Let us have the courage to see things as they are. There are two options. The
option of war might seem a priori to be the swiftest, but let us not forget that
having won the war, peace has to be built. Let us not delude ourselves. This
will be long and difficult because it will be necessary to preserve Iraq's unity
and to restore stability in a lasting way in a country and a region harshly
affected by the intrusion of force. Faced
with that prospective, there is an alternative -- inspections -- which allow us
to move forward day by day with the effective and peaceful disarmament of Iraq.
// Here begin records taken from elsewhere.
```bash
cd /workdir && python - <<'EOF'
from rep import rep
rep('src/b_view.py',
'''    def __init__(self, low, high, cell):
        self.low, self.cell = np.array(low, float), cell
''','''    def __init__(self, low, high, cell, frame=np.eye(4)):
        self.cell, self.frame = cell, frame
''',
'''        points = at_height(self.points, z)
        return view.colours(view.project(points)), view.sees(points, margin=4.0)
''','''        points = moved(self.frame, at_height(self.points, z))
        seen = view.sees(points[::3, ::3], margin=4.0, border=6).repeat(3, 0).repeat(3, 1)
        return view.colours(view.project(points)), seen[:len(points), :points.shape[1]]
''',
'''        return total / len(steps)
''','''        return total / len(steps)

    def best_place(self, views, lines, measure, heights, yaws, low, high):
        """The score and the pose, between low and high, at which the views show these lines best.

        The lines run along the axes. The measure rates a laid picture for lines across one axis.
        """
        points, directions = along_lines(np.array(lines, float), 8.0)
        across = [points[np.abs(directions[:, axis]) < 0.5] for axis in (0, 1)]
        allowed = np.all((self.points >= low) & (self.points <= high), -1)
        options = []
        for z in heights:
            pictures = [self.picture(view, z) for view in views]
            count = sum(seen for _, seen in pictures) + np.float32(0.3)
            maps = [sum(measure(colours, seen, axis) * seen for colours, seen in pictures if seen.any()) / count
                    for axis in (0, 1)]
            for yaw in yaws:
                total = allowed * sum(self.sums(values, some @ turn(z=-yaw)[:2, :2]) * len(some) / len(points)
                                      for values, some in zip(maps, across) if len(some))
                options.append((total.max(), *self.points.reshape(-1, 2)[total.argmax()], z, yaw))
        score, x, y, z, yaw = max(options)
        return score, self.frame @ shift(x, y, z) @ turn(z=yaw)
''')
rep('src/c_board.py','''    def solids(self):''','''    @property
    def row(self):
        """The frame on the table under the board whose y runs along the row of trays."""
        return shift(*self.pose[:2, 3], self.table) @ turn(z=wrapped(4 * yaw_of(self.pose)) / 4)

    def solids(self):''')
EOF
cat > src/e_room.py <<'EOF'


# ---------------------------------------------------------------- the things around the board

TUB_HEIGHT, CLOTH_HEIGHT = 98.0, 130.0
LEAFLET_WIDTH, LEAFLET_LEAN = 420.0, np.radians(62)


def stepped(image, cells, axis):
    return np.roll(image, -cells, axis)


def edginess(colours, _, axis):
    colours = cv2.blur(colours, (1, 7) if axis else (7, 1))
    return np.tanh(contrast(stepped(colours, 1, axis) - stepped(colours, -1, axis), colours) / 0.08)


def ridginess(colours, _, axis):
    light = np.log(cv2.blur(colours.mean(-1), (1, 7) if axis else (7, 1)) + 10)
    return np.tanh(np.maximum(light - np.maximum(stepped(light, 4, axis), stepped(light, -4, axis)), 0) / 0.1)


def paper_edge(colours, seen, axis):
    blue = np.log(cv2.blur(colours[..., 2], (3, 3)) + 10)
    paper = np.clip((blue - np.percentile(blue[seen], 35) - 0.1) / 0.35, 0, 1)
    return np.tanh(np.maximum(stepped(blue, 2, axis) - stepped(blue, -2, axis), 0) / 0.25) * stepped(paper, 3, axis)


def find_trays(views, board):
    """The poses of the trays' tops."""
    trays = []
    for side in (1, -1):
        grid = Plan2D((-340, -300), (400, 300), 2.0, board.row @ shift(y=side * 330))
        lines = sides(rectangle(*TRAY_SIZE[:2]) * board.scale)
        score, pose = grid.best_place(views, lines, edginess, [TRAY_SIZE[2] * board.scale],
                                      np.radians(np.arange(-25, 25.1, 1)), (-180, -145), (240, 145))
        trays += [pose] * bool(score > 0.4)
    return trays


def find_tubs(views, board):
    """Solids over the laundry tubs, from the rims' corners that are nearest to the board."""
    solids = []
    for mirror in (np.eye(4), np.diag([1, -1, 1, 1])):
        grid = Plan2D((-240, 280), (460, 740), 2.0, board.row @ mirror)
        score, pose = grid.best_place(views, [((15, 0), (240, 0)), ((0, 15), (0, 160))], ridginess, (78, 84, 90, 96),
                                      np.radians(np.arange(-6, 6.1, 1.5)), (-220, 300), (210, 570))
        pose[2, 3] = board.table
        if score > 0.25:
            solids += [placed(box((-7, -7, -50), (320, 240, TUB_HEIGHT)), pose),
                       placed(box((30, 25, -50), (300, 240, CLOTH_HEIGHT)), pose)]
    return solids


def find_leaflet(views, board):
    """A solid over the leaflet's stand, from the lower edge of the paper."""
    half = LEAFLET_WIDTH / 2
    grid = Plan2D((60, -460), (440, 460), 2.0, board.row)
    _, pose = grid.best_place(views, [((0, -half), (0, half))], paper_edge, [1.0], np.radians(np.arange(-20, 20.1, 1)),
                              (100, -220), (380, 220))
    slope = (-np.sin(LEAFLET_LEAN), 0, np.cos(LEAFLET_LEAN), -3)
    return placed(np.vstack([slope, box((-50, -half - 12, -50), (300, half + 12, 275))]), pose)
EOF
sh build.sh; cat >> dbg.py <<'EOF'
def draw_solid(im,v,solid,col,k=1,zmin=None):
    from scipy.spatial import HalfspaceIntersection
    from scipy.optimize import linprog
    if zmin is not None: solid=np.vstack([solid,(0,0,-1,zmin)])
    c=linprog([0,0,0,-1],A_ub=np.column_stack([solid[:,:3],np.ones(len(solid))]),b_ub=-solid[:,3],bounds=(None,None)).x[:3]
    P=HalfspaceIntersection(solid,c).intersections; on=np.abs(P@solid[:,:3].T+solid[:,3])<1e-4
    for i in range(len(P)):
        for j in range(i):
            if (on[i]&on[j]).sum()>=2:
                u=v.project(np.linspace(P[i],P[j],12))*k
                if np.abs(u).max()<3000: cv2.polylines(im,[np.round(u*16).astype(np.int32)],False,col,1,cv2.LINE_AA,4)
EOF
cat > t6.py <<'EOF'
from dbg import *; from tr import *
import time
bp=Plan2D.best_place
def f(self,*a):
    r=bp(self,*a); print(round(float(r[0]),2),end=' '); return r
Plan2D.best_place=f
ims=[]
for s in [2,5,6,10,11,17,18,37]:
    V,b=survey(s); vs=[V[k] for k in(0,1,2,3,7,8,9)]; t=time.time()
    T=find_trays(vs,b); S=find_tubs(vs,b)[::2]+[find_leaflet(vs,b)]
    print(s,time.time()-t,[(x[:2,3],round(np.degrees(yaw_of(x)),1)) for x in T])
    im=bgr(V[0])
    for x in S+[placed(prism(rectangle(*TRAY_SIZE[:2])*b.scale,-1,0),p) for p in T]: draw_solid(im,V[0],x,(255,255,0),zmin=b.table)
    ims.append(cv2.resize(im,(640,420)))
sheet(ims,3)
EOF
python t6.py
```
In the end, is that choice not the most sure and most rapid? No one
today can claim that the path of war will be shorter than the path of
inspections. No one can claim that it would lead to a safer, more just, more
stable world, for war is always the sanction of failure. Would this be our sole
recourse in the face of the many challenges at this time? So let
us give the United Nations inspectors the time they need for their mission to
succeed, but also let us all be vigilant and ask Mr. Blix and Mr. ElBaradei to
report regularly to the council. France,
for its part, would propose another meeting on 14 March at the ministerial level
to assess the situation. We would then be able to judge the progress made and
what remains to be done. Given
this context, the use of force is not justified at this time. There is an
alternative to war: Disarming Iraq via inspections. Moreover, premature recourse
to the military option would be fraught with risks. The authority of our action
is based today on the unity of the international community. Premature military
intervention will bring this unity into question, and that would detract from
its legitimacy and in the long run, its effectiveness. Such intervention could
have incalculable consequences for the stability of this scarred and fragile
region. It would compound the sense of injustice, increase tension and risk
paving the way to other conflicts. We all
share the same priority: Fighting terrorism mercilessly. This fight requires
total determination. Since the tragedy of September 11, this has been one of the
highest priorities facing our peoples. France has been struck hard by this
terrible scourge several times, and it is wholly mobilized in this fight which
involves all of us, which we must pursue together. That was the sense of the
Security Council meeting held on 20 January and France's initiative. Ten
days ago, the U.S. secretary of State, Mr. Powell, reported alleged links
between al Qaeda and the Baghdad regime. Given the present state of our research
and intelligence in liaison with our allies, nothing allows us to establish such
links. But we must assess the impact that disputed military action would have on
this level. Would such intervention today not be liable to exacerbate divisions
between societies, cultures, peoples; divisions that nurture terrorism? All
along, France has been saying we do not exclude the possibility that force may
have to be used one day. If the inspectors reports concluded it was impossible
to continue inspections, the council would then have to take a decision and its
members would have to meet all of their responsibilities. In
such an eventuality, I just want to recall now the questions I stressed at our
last debate on 4 February, which we must answer. To
what extent do the nature and extent of the threat justify immediate recourse to
force? How do
we ensure that the considerable risks of such intervention can actually be kept
under control? In any
case, in such an eventuality, it is the unity of the international community
that would ensure and guarantee its effectiveness. It is the United Nations
that, whatever happens, will still tomorrow be at the center of the peace to be
built. To
those who are anguished, wondering when and how we are going to cede to war, I
would like to say that nothing at any time in this council will be done in
haste, in misunderstanding, out of suspicion or out of fear. In
this temple of the United Nations, we are the guardians of an ideal, the
guardians of a conscience. The onerous responsibility and immense honor we have
must lead us to give priority to disarmament in peace.